School of Behavioral, Brain Sciences Recognizes Outstanding Teachers
Two weeks before the beginning of the fall 2012 semester, Dr. Melanie Spence suddenly found herself without a child development instructor. The emergency provided an opportunity that has worked out wonderfully for all concerned.
Dr. Aage Møller and senior lecturer Emily Touchstone MS’99, PhD’08, who received the teaching award named for Møller.
The one-time short-notice instructor Spence found — senior lecturer Emily Touchstone MS’99, PhD’08 — was recognized with the 2018 Aage Møller Teaching Award by the School of Behavioral and Brain Sciences (BBS), an honor that reflects her impact on students.
“I am thrilled to have received the Aage Møller Teaching Award, established by a man who continues to set standards of excellence in academia,” Touchstone said. “It brings me great joy to teach the students at UT Dallas, to share in their process of learning, and to watch as they create and accomplish goals for their own success.”
The award was established in 2011 by Møller, Founders Professor, to promote and recognize outstanding teaching, and is given based on nominations by the faculty’s peers and students.

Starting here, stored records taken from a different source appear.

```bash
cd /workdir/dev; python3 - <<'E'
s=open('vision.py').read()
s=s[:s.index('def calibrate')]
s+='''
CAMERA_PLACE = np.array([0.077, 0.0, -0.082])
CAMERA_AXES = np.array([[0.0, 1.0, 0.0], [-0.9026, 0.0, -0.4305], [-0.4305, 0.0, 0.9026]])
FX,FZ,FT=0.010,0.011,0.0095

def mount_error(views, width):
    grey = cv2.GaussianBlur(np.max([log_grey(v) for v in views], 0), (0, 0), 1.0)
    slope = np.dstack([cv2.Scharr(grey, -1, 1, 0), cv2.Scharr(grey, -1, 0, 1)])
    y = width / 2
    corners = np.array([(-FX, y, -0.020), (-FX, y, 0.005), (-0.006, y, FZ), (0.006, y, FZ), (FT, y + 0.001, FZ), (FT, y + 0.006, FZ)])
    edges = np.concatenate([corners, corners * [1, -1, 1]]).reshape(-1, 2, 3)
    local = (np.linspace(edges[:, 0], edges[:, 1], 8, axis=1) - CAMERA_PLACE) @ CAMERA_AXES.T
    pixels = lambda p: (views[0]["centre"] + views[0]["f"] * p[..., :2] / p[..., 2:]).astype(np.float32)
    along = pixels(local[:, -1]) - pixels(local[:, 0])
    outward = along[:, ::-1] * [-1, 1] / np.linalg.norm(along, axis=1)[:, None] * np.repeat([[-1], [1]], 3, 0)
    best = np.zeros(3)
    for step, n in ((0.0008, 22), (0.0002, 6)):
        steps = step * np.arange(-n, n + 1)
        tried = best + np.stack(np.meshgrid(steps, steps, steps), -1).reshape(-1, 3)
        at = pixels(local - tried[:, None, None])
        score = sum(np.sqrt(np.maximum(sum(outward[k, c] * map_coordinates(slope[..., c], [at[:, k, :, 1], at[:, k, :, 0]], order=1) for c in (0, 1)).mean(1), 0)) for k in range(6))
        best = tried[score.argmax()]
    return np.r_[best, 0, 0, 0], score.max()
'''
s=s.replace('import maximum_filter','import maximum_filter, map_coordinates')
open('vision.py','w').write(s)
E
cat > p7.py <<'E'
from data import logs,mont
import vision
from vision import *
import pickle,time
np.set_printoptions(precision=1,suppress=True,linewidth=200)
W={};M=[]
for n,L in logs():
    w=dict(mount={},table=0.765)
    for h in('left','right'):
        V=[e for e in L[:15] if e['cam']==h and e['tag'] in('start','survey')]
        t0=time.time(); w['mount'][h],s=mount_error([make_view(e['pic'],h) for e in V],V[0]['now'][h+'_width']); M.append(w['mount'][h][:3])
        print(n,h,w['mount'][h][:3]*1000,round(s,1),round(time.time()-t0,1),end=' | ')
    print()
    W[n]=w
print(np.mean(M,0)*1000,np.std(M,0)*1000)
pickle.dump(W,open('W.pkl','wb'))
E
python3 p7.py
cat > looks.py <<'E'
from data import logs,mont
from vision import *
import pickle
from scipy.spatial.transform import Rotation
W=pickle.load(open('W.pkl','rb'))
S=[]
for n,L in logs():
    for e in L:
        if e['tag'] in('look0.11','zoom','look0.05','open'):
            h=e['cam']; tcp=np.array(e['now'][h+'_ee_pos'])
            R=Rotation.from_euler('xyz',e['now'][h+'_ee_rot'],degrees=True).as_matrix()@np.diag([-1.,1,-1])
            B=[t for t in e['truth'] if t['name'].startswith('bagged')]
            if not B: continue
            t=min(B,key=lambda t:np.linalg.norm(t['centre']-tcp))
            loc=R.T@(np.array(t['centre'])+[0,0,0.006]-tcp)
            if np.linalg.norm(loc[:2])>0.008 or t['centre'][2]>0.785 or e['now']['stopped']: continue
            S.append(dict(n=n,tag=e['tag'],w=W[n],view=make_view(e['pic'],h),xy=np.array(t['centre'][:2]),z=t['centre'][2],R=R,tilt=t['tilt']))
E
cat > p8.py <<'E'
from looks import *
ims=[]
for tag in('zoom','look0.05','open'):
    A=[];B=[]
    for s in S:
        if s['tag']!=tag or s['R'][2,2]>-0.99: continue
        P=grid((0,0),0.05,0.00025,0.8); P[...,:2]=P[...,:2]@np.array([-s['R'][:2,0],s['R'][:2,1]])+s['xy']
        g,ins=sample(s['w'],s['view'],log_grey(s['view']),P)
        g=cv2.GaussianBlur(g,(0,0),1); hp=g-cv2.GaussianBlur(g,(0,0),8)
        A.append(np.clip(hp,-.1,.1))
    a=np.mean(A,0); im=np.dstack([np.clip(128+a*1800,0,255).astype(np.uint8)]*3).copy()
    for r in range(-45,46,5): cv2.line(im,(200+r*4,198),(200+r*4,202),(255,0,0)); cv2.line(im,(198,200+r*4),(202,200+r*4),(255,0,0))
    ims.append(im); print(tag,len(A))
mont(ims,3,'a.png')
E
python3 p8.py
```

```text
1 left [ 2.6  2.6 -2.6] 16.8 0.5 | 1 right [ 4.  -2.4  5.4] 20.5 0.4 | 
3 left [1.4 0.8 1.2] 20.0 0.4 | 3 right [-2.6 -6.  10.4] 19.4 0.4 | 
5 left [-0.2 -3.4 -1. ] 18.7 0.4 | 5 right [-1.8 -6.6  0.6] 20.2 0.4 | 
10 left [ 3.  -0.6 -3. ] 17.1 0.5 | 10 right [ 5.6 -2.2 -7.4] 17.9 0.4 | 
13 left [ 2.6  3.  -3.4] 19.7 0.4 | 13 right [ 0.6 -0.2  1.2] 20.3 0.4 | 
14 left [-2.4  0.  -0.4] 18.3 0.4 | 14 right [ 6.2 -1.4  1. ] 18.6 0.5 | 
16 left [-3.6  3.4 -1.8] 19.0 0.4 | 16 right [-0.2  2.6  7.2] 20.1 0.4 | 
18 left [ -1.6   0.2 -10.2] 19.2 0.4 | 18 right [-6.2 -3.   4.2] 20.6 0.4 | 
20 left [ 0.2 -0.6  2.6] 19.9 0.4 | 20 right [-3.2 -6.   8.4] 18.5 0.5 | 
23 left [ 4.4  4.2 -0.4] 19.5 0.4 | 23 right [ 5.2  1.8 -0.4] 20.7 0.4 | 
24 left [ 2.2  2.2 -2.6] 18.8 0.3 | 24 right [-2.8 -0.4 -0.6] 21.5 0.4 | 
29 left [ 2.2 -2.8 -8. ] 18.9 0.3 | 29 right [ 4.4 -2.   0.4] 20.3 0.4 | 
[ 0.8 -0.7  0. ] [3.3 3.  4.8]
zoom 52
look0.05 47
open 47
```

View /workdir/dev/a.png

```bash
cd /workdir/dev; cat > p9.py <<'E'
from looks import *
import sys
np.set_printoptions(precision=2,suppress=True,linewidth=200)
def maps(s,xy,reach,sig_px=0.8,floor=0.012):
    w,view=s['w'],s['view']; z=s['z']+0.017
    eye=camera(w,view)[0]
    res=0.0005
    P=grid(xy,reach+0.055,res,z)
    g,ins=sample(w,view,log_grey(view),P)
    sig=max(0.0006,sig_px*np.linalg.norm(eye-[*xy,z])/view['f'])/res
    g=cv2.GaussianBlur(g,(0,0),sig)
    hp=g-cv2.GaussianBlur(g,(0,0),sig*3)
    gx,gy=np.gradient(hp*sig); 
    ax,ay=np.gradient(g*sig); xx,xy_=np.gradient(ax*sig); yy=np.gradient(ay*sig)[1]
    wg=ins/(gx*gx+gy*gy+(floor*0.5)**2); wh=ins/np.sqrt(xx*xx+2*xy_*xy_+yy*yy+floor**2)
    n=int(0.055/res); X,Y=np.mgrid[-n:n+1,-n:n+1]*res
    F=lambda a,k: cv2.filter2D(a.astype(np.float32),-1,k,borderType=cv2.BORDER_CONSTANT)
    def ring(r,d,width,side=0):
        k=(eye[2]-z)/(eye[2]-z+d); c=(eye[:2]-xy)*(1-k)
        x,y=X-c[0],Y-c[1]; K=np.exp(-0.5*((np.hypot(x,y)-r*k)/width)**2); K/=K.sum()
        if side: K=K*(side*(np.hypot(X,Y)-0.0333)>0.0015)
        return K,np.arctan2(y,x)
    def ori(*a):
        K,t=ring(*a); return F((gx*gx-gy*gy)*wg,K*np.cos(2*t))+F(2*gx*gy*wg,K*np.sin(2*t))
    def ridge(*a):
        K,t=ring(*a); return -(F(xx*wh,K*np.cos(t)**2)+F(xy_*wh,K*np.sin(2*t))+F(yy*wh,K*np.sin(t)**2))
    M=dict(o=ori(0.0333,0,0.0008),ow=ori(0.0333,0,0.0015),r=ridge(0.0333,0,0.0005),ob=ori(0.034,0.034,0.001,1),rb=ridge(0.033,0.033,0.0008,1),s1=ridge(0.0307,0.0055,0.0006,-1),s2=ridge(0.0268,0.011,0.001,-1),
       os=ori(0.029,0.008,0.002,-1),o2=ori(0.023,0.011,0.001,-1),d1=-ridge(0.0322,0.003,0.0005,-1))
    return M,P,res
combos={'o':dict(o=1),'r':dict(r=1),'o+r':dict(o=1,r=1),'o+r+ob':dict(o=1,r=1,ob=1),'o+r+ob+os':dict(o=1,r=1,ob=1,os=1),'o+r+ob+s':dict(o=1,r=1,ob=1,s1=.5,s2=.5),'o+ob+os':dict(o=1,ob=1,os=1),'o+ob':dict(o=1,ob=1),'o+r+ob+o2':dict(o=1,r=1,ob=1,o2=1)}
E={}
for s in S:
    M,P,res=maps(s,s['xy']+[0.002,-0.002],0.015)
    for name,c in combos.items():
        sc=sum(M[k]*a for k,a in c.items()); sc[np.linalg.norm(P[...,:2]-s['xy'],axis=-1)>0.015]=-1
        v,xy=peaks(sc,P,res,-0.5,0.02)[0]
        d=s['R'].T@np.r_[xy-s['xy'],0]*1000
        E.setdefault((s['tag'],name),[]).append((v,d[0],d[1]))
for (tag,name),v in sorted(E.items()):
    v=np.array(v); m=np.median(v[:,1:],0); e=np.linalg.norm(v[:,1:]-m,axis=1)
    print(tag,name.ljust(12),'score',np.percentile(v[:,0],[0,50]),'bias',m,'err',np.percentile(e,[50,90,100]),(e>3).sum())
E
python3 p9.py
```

Spence, associate dean for undergraduate studies in BBS, described Touchstone as having “a truly unique ability to engage students that is extremely valuable to our teaching missions.”
“I was familiar with Emily’s work as a clinical assistant professor for the Center for Children and Families and her research activities, so I called her — on a Sunday afternoon — and asked if she might possibly be willing to take on the class on short notice,” Spence said. “Thankfully, she enthusiastically accepted, and her willingness to step up in challenging circumstances, as she did in 2012, is typical of her collegial spirit that many of us have experienced working with her.”
Touchstone, recipient of the 2016 BBS Seniors' Choice Award and the 2015 UT Southwestern Medical Center Outstanding Educator Award for Clinical Instructors of Rehabilitation Counseling, was praised for her roles in mentoring students in teaching assistantships and research activities, serving on program and student committees, in addition to teaching four courses per semester.
“The students at UT Dallas are motivated within and beyond the classroom, and it has been while getting to know them in both contexts that I have realized the importance of our role as teachers,” Touchstone said. “In shaping my personal methods for student instruction, I rely on the lessons I have learned from my own mentors and colleagues here at UT Dallas.”
Dr. Hanna Ulatowska
Distinguished Lecturer Award
The Distinguished Lecturer Award went to Dr. Hanna Ulatowska, an employee of the University for 45 years. The honor, established in 2011, recognizes a faculty member for a sustained record of scholarly contribution in her field.
A concentration camp survivor, Ulatowska received the Copernicus Prize from the Polish Neuropsychological Society for her work with Auschwitz survivors. She was named a Champion of Diversity by the Office of Diversity and Community Engagement in 2011, and gave the Polykarp Kusch Lecture in 1998 on “Narrative in Human Experience.”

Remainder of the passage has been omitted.